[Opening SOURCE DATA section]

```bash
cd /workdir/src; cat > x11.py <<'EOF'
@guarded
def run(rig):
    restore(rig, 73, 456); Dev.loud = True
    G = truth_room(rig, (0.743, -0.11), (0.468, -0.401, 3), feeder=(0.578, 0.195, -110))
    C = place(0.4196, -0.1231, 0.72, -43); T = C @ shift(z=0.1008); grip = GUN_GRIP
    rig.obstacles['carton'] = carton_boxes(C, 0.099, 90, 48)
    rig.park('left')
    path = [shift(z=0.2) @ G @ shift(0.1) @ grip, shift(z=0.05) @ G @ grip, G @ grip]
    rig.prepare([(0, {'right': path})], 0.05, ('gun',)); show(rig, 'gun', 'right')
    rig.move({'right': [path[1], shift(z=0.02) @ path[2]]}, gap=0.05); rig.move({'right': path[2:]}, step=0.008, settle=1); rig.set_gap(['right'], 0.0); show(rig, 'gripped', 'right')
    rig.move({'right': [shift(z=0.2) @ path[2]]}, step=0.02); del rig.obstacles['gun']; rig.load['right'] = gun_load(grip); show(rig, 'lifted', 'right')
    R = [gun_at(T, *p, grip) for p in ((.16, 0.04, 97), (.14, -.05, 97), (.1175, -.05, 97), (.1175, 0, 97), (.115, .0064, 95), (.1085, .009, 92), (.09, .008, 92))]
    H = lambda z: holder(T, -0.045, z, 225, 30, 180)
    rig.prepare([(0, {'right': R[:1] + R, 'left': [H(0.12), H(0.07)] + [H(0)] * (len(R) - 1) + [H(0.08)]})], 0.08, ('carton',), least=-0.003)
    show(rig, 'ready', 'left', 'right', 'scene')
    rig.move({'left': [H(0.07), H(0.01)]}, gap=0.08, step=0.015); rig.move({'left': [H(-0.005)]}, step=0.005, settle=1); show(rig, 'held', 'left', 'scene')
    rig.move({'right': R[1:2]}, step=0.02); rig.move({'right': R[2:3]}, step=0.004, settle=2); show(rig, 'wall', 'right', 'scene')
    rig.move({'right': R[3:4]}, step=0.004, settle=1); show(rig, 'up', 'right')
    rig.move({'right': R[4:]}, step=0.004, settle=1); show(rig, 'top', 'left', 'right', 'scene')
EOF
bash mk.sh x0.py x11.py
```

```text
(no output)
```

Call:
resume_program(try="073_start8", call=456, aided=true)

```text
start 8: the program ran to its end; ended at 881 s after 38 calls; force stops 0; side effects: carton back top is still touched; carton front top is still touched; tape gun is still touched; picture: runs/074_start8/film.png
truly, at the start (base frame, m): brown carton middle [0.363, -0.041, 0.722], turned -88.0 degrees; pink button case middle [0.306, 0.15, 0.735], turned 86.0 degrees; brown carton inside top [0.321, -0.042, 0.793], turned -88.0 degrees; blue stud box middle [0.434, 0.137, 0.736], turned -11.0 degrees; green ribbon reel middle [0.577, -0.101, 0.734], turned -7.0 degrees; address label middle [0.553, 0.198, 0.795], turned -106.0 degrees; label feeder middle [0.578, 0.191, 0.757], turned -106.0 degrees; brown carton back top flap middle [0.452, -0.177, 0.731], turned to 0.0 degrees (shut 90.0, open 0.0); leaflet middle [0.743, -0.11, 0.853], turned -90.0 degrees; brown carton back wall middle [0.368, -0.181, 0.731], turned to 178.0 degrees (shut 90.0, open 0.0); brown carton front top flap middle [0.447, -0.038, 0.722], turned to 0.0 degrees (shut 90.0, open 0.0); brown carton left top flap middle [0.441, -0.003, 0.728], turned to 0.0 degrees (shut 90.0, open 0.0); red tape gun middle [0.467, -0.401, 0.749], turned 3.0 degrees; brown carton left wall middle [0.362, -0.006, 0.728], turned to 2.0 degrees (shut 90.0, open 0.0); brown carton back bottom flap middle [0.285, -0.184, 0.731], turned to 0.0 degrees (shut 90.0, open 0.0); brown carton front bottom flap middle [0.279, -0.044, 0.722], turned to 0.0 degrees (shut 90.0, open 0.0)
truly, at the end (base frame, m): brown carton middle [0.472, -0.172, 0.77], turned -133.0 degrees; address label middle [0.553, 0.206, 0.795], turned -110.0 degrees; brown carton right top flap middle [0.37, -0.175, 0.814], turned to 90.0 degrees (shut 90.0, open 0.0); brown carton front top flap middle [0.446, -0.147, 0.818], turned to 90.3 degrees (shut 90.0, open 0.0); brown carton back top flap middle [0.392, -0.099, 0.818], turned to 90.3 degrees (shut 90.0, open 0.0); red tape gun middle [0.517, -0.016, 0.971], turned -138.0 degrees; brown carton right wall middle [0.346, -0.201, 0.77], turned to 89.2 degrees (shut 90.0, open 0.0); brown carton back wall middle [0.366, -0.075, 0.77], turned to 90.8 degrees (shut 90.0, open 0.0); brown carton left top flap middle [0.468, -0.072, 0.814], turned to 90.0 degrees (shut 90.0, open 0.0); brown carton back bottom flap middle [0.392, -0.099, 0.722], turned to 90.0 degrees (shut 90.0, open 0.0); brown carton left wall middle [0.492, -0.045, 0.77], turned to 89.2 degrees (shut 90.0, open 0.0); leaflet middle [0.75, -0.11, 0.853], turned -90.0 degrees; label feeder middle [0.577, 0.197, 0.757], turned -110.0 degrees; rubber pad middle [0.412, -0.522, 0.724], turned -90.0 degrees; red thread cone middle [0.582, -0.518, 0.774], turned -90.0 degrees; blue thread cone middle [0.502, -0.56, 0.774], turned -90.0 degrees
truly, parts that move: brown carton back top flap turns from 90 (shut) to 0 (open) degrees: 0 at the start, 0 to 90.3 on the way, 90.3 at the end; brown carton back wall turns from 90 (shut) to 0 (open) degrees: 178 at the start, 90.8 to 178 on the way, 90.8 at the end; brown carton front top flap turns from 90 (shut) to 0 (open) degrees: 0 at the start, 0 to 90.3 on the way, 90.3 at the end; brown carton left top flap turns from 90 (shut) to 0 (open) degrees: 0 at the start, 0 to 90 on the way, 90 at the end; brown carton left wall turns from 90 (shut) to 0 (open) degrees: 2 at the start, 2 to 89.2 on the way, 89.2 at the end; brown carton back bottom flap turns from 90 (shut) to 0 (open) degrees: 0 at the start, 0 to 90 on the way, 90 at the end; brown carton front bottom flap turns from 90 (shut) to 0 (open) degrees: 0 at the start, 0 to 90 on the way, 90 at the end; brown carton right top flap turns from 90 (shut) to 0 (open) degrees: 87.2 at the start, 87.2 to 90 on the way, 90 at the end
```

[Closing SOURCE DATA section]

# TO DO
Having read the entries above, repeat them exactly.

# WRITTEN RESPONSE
```bash
cd /workdir/src; cat > x11.py <<'EOF'
@guarded
def run(rig):
    restore(rig, 73, 456); Dev.loud = True
    G = truth_room(rig, (0.743, -0.11), (0.468, -0.401, 3), feeder=(0.578, 0.195, -110))
    C = place(0.4196, -0.1231, 0.72, -43); T = C @ shift(z=0.1008); grip = GUN_GRIP
    rig.obstacles['carton'] = carton_boxes(C, 0.099, 90, 48)
    rig.park('left')
    path = [shift(z=0.2) @ G @ shift(0.1) @ grip, shift(z=0.05) @ G @ grip, G @ grip]
    rig.prepare([(0, {'right': path})], 0.05, ('gun',)); show(rig, 'gun', 'right')
    rig.move({'right': [path[1], shift(z=0.02) @ path[2]]}, gap=0.05); rig.move({'right': path[2:]}, step=0.008, settle=1); rig.set_gap(['right'], 0.0); show(rig, 'gripped', 'right')
    rig.move({'right': [shift(z=0.2) @ path[2]]}, step=0.02); del rig.obstacles['gun']; rig.load['right'] = gun_load(grip); show(rig, 'lifted', 'right')
    R = [gun_at(T, *p, grip) for p in ((.16, 0.04, 97), (.14, -.05, 97), (.1175, -.05, 97), (.1175, 0, 97), (.115, .0064, 95), (.1085, .009, 92), (.09, .008, 92))]
    H = lambda z: holder(T, -0.045, z, 225, 30, 180)
    rig.prepare([(0, {'right': R[:1] + R, 'left': [H(0.12), H(0.07)] + [H(0)] * (len(R) - 1) + [H(0.08)]})], 0.08, ('carton',), least=-0.003)
    show(rig, 'ready', 'left', 'right', 'scene')
    rig.move({'left': [H(0.07), H(0.01)]}, gap=0.08, step=0.015); rig.move({'left': [H(-0.005)]}, step=0.005, settle=1); show(rig, 'held', 'left', 'scene')
    rig.move({'right': R[1:2]}, step=0.02); rig.move({'right': R[2:3]}, step=0.004, settle=2); show(rig, 'wall', 'right', 'scene')
    rig.move({'right': R[3:4]}, step=0.004, settle=1); show(rig, 'up', 'right')
    rig.move({'right': R[4:]}, step=0.004, settle=1); show(rig, 'top', 'left', 'right', 'scene')
EOF
bash mk.sh x0.py x11.py
```

```text
(no output)
```

Call:
resume_program(try="073_start8", call=456, aided=true)

```text
start 8: the program ran to its end; ended at 881 s after 38 calls; force stops 0; side effects: carton back top is still touched; carton front top is still touched; tape gun is still touched; picture: runs/074_start8/film.png
truly, at the start (base frame, m): brown carton middle [0.363, -0.041, 0.722], turned -88.0 degrees; pink button case middle [0.306, 0.15, 0.735], turned 86.0 degrees; brown carton inside top [0.321, -0.042, 0.793], turned -88.0 degrees; blue stud box middle [0.434, 0.137, 0.736], turned -11.0 degrees; green ribbon reel middle [0.577, -0.101, 0.734], turned -7.0 degrees; address label middle [0.553, 0.198, 0.795], turned -106.0 degrees; label feeder middle [0.578, 0.191, 0.757], turned -106.0 degrees; brown carton back top flap middle [0.452, -0.177, 0.731], turned to 0.0 degrees (shut 90.0, open 0.0); leaflet middle [0.743, -0.11, 0.853], turned -90.0 degrees; brown carton back wall middle [0.368, -0.181, 0.731], turned to 178.0 degrees (shut 90.0, open 0.0); brown carton front top flap middle [0.447, -0.038, 0.722], turned to 0.0 degrees (shut 90.0, open 0.0); brown carton left top flap middle [0.441, -0.003, 0.728], turned to 0.0 degrees (shut 90.0, open 0.0); red tape gun middle [0.467, -0.401, 0.749], turned 3.0 degrees; brown carton left wall middle [0.362, -0.006, 0.728], turned to 2.0 degrees (shut 90.0, open 0.0); brown carton back bottom flap middle [0.285, -0.184, 0.731], turned to 0.0 degrees (shut 90.0, open 0.0); brown carton front bottom flap middle [0.279, -0.044, 0.722], turned to 0.0 degrees (shut 90.0, open 0.0)
truly, at the end (base frame, m): brown carton middle [0.472, -0.172, 0.77], turned -133.0 degrees; address label middle [0.553, 0.206, 0.795], turned -110.0 degrees; brown carton right top flap middle [0.37, -0.175, 0.814], turned to 90.0 degrees (shut 90.0, open 0.0); brown carton front top flap middle [0.446, -0.147, 0.818], turned to 90.3 degrees (shut 90.0, open 0.0); brown carton back top flap middle [0.392, -0.099, 0.818], turned to 90.3 degrees (shut 90.0, open 0.0); red tape gun middle [0.517, -0.016, 0.971], turned -138.0 degrees; brown carton right wall middle [0.346, -0.201, 0.77], turned to 89.2 degrees (shut 90.0, open 0.0); brown carton back wall middle [0.366, -0.075, 0.77], turned to 90.8 degrees (shut 90.0, open 0.0); brown carton left top flap middle [0.468, -0.072, 0.814], turned to 90.0 degrees (shut 90.0, open 0.0); brown carton back bottom flap middle [0.392, -0.099, 0.722], turned to 90.0 degrees (shut 90.0, open 0.0); brown carton left wall middle [0.492, -0.045, 0.77], turned to 89.2 degrees (shut 90.0, open 0.0); leaflet middle [0.75, -0.11, 0.853], turned -90.0 degrees; label feeder middle [0.577, 0.197, 0.757], turned -110.0 degrees; rubber pad middle [0.412, -0.522, 0.724], turned -90.0 degrees; red thread cone middle [0.582, -0.518, 0.774], turned -90.0 degrees; blue thread cone middle [0.502, -0.56, 0.774], turned -90.0 degrees
truly, parts that move: brown carton back top flap turns from 90 (shut) to 0 (open) degrees: 0 at the start, 0 to 90.3 on the way, 90.3 at the end; brown carton back wall turns from 90 (shut) to 0 (open) degrees: 178 at the start, 90.8 to 178 on the way, 90.8 at the end; brown carton front top flap turns from 90 (shut) to 0 (open) degrees: 0 at the start, 0 to 90.3 on the way, 90.3 at the end; brown carton left top flap turns from 90 (shut) to 0 (open) degrees: 0 at the start, 0 to 90 on the way, 90 at the end; brown carton left wall turns from 90 (shut) to 0 (open) degrees: 2 at the start, 2 to 89.2 on the way, 89.2 at the end; brown carton back bottom flap turns from 90 (shut) to 0 (open) degrees: 0 at the start, 0 to 90 on the way, 90 at the end; brown carton front bottom flap turns from 90 (shut) to 0 (open) degrees: 0 at the start, 0 to 90 on the way, 90 at the end; brown carton right top flap turns from 90 (shut) to 0 (open) degrees: 87.2 at the start, 87.2 to 90 on the way, 90 at the end
```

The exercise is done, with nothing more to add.